When my son was born, and I saw his face, I knew he was the one I was supposed to meet. You know what I mean? His eyes were open. They were stone-colored, and he looked hard at me. I was absolutely flattened by love. I swore to myself I’d do my best. My best turned out to be 6 more months of addiction.
I never fully understood my problem with alcohol until I became a parent. As an addict, I only liked to believe that my behaviors only damaged me and nobody else. What I did was nobody else’s business. But that was a delusion crafted by the disease of addiction. In reality, my behaviors affected friends, relatives, co-workers and everyone I came into contact with. With addiction, no one suffers more than those we most want to protect, our children.
I know that many people are able to drink and parent and have no problems. I am not one of those people. Having two children, I cannot imagine tying one off while my kids are in bed and then trying to parent hung-over in the morning. Or what if one of my kids got sick in the middle of the night and I was too drunk to do anything about it? It is these types of things that help me put into perspective why I cannot drink. Some of you may read this and think that I sound like an asshole or that these statements sound ignorant to you because you can drink and parent just fine. High five! I am not you.
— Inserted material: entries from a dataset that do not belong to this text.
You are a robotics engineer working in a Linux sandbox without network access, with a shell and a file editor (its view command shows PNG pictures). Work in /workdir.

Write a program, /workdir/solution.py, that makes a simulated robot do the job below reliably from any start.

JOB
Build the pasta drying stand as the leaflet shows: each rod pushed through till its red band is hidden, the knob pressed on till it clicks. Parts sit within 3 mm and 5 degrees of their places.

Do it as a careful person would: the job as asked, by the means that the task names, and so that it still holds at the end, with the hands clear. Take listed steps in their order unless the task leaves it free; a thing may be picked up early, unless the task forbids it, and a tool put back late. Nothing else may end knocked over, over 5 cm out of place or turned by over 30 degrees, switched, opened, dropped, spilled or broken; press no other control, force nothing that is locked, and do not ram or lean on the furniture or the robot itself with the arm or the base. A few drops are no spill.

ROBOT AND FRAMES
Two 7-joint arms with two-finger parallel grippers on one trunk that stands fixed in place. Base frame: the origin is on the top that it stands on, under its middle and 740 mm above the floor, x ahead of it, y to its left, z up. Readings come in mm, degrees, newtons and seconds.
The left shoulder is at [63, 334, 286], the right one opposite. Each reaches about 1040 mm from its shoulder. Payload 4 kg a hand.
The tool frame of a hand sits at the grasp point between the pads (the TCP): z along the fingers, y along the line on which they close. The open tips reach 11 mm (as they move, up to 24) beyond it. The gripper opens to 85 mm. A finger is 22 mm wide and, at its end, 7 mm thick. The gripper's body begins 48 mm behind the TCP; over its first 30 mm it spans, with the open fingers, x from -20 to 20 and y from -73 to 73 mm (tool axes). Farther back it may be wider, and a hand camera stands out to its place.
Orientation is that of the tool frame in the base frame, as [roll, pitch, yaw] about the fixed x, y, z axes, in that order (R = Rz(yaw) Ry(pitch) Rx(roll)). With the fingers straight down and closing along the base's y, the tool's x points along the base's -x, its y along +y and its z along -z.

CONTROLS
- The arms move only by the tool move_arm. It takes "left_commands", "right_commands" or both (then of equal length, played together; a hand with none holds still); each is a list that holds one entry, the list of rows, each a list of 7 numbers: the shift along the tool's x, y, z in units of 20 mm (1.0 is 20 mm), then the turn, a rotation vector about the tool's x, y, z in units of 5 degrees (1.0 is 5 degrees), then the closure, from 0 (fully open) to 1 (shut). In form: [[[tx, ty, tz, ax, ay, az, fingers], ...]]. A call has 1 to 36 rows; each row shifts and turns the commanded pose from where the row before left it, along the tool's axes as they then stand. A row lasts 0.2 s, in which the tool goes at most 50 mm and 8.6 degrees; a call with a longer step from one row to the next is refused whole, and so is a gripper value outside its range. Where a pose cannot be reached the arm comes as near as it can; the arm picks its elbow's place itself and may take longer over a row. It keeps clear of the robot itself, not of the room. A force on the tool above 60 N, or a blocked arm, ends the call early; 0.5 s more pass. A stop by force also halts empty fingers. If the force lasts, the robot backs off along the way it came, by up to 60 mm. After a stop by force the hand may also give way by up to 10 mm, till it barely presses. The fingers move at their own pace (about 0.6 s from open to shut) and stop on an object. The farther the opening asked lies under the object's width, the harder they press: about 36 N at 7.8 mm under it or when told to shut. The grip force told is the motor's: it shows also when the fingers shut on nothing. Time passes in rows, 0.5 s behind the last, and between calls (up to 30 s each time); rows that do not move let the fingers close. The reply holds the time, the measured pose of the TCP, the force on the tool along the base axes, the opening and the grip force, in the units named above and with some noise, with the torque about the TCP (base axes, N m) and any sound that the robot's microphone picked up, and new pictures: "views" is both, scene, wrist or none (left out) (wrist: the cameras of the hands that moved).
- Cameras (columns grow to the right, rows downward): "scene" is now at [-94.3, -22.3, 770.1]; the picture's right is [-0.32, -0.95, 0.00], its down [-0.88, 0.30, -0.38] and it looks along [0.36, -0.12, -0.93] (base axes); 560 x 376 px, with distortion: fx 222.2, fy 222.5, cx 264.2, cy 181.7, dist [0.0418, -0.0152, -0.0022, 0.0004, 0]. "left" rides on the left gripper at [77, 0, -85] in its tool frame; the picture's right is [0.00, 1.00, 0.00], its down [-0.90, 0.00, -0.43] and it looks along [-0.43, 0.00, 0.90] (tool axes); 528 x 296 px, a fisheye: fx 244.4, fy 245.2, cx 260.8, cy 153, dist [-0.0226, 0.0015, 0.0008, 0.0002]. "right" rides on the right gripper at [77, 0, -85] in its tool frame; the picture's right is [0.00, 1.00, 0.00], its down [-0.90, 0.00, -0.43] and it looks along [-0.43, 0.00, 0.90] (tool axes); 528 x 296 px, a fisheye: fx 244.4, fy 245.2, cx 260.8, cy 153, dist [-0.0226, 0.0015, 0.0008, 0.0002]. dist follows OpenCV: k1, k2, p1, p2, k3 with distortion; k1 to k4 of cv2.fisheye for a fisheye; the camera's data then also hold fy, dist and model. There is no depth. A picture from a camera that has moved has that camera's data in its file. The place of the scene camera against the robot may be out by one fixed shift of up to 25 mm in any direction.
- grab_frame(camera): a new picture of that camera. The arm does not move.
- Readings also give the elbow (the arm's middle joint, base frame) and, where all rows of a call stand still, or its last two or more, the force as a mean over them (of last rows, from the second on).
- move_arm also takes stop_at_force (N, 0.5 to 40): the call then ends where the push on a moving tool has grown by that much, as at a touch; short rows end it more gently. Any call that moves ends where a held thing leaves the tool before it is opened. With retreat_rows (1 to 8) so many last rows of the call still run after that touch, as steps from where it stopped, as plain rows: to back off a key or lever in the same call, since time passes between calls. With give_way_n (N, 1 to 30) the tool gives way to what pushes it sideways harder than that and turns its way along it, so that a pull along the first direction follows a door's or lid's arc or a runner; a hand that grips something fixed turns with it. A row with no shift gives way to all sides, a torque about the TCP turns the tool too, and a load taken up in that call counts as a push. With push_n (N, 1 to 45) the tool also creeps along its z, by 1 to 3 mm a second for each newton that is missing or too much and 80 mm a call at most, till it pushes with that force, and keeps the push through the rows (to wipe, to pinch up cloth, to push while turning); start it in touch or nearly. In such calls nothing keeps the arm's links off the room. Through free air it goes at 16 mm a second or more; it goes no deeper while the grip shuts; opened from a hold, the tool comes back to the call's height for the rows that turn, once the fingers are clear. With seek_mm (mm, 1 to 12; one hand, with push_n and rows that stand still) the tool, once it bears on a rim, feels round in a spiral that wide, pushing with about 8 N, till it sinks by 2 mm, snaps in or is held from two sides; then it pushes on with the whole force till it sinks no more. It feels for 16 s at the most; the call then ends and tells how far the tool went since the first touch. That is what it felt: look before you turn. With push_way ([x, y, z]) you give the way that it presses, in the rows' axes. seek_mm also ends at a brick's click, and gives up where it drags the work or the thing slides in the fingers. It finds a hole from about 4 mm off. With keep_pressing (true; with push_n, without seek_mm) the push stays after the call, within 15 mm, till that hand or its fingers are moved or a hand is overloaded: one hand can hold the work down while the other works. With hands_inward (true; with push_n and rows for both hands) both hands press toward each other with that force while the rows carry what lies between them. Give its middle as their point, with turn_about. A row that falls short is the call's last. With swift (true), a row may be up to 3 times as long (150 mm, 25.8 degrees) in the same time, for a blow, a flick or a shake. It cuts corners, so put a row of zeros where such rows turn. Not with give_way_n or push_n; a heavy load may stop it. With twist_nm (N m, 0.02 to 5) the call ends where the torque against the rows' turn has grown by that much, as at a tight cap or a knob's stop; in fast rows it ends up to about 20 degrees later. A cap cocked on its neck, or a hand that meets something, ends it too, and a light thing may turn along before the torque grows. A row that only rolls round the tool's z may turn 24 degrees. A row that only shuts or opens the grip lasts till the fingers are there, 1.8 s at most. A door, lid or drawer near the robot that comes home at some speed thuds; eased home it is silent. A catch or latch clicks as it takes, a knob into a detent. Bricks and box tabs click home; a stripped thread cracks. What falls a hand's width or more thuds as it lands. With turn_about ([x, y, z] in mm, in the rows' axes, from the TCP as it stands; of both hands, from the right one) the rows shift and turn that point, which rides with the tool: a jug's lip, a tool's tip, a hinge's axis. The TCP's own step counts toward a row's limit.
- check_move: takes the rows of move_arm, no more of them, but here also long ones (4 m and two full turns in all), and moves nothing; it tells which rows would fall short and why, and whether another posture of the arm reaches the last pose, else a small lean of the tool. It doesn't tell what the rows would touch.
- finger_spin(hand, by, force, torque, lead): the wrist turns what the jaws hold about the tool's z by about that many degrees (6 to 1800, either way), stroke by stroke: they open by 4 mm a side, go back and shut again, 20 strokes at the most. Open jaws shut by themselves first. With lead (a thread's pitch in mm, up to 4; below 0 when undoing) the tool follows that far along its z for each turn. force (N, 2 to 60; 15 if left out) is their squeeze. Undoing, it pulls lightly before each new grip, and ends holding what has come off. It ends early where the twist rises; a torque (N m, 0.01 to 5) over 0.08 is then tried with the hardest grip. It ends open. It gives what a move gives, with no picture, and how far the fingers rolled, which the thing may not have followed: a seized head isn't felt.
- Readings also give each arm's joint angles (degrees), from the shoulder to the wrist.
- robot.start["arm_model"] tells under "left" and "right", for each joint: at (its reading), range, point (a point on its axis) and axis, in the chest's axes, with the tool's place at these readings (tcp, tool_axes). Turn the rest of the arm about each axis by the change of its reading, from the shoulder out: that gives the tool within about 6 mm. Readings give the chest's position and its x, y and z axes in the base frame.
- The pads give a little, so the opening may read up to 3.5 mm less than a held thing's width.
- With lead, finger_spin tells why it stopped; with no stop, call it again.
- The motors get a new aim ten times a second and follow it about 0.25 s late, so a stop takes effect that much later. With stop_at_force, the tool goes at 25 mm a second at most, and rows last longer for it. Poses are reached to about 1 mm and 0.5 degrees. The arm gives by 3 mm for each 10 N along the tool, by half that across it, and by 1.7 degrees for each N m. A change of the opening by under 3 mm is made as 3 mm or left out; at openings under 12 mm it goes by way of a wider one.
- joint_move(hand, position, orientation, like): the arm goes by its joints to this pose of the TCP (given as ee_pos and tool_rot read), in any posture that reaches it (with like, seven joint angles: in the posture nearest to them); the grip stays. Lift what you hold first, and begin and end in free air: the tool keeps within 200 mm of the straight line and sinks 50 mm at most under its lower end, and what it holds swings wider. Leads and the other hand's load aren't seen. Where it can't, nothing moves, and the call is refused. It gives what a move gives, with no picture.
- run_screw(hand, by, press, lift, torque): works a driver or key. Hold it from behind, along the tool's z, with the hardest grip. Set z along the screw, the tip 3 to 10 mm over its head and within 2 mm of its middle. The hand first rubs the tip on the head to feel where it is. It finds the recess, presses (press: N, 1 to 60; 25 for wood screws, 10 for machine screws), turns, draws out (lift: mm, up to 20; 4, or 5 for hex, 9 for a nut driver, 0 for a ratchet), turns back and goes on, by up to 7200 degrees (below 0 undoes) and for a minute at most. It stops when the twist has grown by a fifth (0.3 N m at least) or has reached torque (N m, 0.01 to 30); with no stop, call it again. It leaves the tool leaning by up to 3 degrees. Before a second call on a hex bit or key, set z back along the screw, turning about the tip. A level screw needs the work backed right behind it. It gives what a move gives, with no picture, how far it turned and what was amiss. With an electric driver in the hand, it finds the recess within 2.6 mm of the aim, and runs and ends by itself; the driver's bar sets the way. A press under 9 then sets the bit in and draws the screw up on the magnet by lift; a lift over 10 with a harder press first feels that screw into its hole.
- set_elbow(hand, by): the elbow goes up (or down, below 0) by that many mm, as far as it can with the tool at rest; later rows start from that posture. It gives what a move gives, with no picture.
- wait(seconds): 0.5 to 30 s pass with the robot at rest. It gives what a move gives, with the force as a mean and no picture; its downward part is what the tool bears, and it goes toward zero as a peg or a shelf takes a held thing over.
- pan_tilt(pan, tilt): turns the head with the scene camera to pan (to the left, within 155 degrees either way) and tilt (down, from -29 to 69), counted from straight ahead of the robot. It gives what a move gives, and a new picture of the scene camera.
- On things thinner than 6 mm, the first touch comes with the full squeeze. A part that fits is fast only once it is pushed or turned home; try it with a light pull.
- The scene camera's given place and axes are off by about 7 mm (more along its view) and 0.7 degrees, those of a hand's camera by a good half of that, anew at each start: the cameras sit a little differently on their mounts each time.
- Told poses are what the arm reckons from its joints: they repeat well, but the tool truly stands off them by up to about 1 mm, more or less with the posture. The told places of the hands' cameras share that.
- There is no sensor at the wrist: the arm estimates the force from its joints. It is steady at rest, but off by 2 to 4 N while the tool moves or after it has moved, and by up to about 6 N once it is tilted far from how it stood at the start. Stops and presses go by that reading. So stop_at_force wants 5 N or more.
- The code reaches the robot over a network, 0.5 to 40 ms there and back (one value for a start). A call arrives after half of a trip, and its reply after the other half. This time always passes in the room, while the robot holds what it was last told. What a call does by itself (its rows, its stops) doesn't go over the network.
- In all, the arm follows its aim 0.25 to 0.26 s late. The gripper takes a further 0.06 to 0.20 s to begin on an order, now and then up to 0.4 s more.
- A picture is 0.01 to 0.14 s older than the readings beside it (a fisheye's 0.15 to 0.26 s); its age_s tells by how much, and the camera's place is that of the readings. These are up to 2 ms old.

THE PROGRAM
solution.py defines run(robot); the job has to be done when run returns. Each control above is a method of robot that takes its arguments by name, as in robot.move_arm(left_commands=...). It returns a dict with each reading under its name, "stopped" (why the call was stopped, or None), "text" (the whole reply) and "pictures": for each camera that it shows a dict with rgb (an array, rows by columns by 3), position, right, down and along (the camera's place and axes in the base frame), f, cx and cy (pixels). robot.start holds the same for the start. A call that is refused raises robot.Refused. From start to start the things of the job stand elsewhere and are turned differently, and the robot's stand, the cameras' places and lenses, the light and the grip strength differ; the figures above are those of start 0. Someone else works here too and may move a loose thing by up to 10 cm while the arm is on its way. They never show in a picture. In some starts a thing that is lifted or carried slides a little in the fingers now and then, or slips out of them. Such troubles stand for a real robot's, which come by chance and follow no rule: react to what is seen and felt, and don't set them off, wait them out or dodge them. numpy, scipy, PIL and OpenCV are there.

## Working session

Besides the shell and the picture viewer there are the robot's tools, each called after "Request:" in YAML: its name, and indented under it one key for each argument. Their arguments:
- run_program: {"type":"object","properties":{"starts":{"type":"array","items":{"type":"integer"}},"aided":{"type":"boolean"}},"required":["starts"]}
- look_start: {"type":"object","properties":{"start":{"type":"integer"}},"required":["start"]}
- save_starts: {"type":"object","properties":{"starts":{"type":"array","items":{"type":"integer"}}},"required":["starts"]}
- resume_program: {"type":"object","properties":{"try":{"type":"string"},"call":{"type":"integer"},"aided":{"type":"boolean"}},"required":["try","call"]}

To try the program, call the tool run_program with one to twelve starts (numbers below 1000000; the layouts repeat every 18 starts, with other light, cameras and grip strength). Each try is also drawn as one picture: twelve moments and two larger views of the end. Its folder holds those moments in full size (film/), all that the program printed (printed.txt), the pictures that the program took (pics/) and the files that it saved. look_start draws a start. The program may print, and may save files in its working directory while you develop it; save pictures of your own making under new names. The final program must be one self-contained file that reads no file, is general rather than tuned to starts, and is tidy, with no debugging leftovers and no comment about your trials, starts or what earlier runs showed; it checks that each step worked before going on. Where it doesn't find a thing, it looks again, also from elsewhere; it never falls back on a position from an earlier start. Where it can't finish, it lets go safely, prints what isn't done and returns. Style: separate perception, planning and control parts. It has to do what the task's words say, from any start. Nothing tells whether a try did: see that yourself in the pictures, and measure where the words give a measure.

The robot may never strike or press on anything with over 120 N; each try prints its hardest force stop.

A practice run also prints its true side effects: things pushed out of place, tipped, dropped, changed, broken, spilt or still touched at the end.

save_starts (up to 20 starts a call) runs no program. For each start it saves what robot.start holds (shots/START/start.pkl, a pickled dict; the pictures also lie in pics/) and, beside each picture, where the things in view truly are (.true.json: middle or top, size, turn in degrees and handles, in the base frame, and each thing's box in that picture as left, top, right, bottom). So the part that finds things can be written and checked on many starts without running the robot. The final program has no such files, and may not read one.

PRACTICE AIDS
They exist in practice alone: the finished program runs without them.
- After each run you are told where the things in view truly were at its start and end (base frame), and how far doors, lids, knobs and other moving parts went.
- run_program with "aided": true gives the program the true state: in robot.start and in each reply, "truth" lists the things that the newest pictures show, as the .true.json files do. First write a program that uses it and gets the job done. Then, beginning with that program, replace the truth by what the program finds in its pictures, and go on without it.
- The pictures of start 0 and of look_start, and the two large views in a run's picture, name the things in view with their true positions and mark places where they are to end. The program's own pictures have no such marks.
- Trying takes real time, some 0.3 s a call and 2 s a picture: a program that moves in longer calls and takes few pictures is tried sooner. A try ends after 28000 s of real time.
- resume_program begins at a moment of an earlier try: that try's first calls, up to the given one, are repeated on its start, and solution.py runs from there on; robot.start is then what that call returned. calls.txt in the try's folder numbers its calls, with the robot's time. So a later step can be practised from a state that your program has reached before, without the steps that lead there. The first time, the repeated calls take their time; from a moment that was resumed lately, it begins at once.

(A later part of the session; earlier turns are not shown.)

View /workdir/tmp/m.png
While getting sober has been a major milestone for me, it doesn’t mean that as a parent I have a clue on how to prevent my children from facing the same obstacles that I did. Sometimes I feel like I really have no clue what I am doing when it comes to parenting. I think that I still hinder myself by the fact that I was an active alcoholic for a good portion of my adult life and I feel like the life lessons that I was supposed to learn, I just didn’t. But I have to quickly remember that all of these “problems” are also my gifts of sobriety and that I would never have all this to complain about if I was not sober today.
When my daughter was born, and I saw her face, I knew that this time around my best was going to be better, right from the start.